Detrás de cada sacerdote en pie hay una religiosa de rodillas
Las religiosas contemplativas son las esposas de Jesús. Su vida: amar a Cristo Eucaristía por todos los que no le aman; su misión: agradar a Dios con su gigantesca generosidad e interceder por sus hermanos los hombres. Desde sus claustros ellas son salvadoras de almas y alegres testigos de la existencia de Dios.
El pueblo de Israel salió a combatir contra Amalec mientras que Moisés subió a la cima del monte. “Y sucedió que, mientras Moisés tenía alzadas las manos (en oración), vencía Israel; pero cuando las bajaba, vencía Amalec” (Cf. Ex 17, 10-11). Mientras las religiosas continúen cumpliendo su misión de orar por la Iglesia, la Iglesia seguirá en pie; avanzando contra corriente. Ellas son la fuerza y el orgullo de la Iglesia.
Su tarea es rezar por los demás. Nadie escapa de sus oraciones, no por el tiempo que dedican, sino por lo amplio de su corazón. San Agustín dijo: “El tamaño de tu corazón es del tamaño de tus preocupaciones”. Su preocupación es la salvación eterna de todas las almas.
Juan Pablo II dijo: “En este Cuerpo místico que es la Iglesia, vosotras habéis elegido ser el corazón”. Si las almas de vida contemplativa son la fuerza y el corazón de la Iglesia, de su fidelidad depende que cuando vuelva el Hijo del hombre encuentre fe sobre la tierra (Lc 18, 8). “Si son lo que tienen que ser, encenderán fuego al mundo entero”.
Las religiosas de vida contemplativa son para mí el más ilustre testimonio de amor a Jesucristo; ellas le han dado a Dios su tiempo, su carne, su vida. ¡Ellas no se conforman con menos!
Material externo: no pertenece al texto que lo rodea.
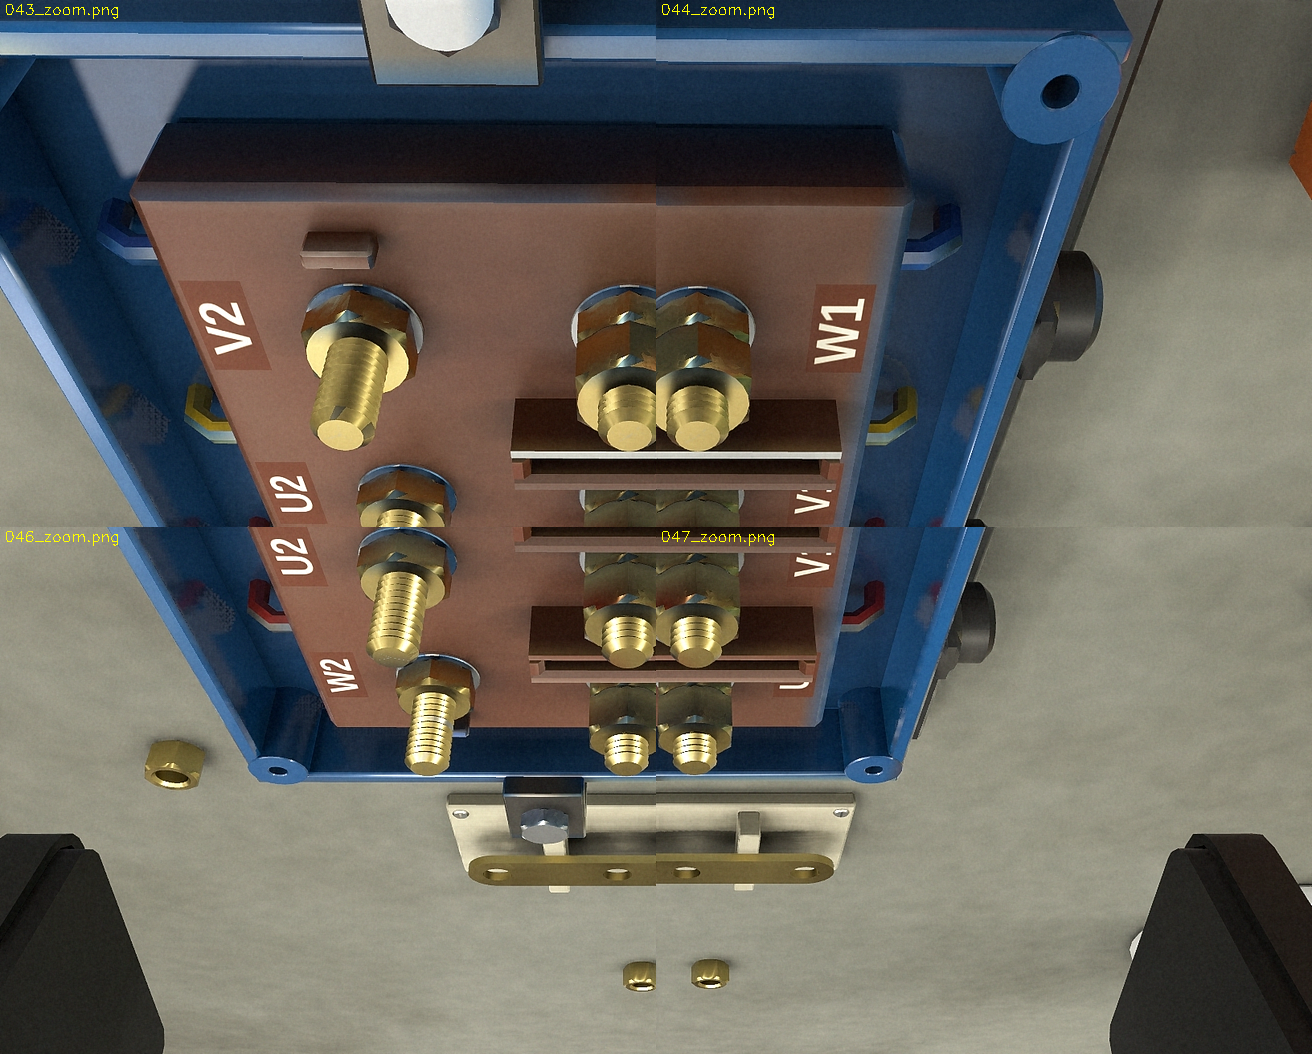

Sólo la experiencia del amor ha sido el único motor capaz de impulsarlas hasta el grado de entrega que exige su vocación de esposas de Cristo y salvadoras de almas a través de la oración. El ideal que Cristo les propone es muy alto y digno de admiración. Entregan su vida para que nosotros tengamos vida.
Las madres contemplativas, con su inmortal oración, infunden un soplo de esperanza en la vida de la Iglesia y al hombre actual. Sus plegarias dan Vida a nuestras vidas. Nosotros, a ejemplo de ellas, debemos prepararnos para la contemplación eterna de Dios; he aquí la meta última para todos.
He conocido a varias de ellas y puedo decir que la felicidad que reflejan sus rostros son un dulce amanecer. Ellas reconocen con alegría que Cristo, su esposo, es el creador de la felicidad. La Iglesia confía y espera tanto de su amor a Cristo y a los hombres.